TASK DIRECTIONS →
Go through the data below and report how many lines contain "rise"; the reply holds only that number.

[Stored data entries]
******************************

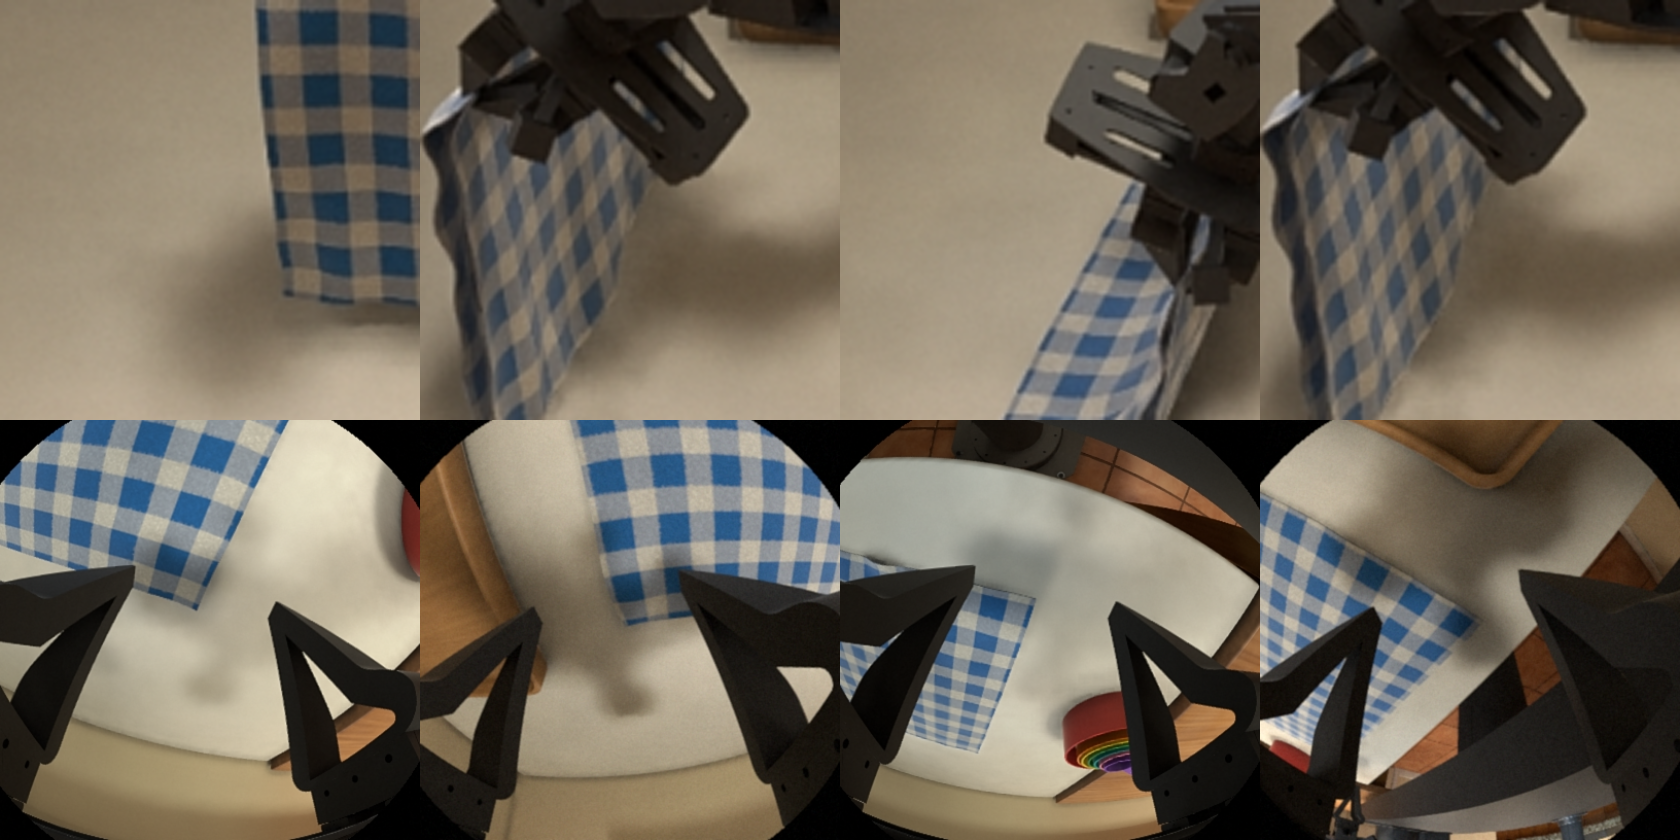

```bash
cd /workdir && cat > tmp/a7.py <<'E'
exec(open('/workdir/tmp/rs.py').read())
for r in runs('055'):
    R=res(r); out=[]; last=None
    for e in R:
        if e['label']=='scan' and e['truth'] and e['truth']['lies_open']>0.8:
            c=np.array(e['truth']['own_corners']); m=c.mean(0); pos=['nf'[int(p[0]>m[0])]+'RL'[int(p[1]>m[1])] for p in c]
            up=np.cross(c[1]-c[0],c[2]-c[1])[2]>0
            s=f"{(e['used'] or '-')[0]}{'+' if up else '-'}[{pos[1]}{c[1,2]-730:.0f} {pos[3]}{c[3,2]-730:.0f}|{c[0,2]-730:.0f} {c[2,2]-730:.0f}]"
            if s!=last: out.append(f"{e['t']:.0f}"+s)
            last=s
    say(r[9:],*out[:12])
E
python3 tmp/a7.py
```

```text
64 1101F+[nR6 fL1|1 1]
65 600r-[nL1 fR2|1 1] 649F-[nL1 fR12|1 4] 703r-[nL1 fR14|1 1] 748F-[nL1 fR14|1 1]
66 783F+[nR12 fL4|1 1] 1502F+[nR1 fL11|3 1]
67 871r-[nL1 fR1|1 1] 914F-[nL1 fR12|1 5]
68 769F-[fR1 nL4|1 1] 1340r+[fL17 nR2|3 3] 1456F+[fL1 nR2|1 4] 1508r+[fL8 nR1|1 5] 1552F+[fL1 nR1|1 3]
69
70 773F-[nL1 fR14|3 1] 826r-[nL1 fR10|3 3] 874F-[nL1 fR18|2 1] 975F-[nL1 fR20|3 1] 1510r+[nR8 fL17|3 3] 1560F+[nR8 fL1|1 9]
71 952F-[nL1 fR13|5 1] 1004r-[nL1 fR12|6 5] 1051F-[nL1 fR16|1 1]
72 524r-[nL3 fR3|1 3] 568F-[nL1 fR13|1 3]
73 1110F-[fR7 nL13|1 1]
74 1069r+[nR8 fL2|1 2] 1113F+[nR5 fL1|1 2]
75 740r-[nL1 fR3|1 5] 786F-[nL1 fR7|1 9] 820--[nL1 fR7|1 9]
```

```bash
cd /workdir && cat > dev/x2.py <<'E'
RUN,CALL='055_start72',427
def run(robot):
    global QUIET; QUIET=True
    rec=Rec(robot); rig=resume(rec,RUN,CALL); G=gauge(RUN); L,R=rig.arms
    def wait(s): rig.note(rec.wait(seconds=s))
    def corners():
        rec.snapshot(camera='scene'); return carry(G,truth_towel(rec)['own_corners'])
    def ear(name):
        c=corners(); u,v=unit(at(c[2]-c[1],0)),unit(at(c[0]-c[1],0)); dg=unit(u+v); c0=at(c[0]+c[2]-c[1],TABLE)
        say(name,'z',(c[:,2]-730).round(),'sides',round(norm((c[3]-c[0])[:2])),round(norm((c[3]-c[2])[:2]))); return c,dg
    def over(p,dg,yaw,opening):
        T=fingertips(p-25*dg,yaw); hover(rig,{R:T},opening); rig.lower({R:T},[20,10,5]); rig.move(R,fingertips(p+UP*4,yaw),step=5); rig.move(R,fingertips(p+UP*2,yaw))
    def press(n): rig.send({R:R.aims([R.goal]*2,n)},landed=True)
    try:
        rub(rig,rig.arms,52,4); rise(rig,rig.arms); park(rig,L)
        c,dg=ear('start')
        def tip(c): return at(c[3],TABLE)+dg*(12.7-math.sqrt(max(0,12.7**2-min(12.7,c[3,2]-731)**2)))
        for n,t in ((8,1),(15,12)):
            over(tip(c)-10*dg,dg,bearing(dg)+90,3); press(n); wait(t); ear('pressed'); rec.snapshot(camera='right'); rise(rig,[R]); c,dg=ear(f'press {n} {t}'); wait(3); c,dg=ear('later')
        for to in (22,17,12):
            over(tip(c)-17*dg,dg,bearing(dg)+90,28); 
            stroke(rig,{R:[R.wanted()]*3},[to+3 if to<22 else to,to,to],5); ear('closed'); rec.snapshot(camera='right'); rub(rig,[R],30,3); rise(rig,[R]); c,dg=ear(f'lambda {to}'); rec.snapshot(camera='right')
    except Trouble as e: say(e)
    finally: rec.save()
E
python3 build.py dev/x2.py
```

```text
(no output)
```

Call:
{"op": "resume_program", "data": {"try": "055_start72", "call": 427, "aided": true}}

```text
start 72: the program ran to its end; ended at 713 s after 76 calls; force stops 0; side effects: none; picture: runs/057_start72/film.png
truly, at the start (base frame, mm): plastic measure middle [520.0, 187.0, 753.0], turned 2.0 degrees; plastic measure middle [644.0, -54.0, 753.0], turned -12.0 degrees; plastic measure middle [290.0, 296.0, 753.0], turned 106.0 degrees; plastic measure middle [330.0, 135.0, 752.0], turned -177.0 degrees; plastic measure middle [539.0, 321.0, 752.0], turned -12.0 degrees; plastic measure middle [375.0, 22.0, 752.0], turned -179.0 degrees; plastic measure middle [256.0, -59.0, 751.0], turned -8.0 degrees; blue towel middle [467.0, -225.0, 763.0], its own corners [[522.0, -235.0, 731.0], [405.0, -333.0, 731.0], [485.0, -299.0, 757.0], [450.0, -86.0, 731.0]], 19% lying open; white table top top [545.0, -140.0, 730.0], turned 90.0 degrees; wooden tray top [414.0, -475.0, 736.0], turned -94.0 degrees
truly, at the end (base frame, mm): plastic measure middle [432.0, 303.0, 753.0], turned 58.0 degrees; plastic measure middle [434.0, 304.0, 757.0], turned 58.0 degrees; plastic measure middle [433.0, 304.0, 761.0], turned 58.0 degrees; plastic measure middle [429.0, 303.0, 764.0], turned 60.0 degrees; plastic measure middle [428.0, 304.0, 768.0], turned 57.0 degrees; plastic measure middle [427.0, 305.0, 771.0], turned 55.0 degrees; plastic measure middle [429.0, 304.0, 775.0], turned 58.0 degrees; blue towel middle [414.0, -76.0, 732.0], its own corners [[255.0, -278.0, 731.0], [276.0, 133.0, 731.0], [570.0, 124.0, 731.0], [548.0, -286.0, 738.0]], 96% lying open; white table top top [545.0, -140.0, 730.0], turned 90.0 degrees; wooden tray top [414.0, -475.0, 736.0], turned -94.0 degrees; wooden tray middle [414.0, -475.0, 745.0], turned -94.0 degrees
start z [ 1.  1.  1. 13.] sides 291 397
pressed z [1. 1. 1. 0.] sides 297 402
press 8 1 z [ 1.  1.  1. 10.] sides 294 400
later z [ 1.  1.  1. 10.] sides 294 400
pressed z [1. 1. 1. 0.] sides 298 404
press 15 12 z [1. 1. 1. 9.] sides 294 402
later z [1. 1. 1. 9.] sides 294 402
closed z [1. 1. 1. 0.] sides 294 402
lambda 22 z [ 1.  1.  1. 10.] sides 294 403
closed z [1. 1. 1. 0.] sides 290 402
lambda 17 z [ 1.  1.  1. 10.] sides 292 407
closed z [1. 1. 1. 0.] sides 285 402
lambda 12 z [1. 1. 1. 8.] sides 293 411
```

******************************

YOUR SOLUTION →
3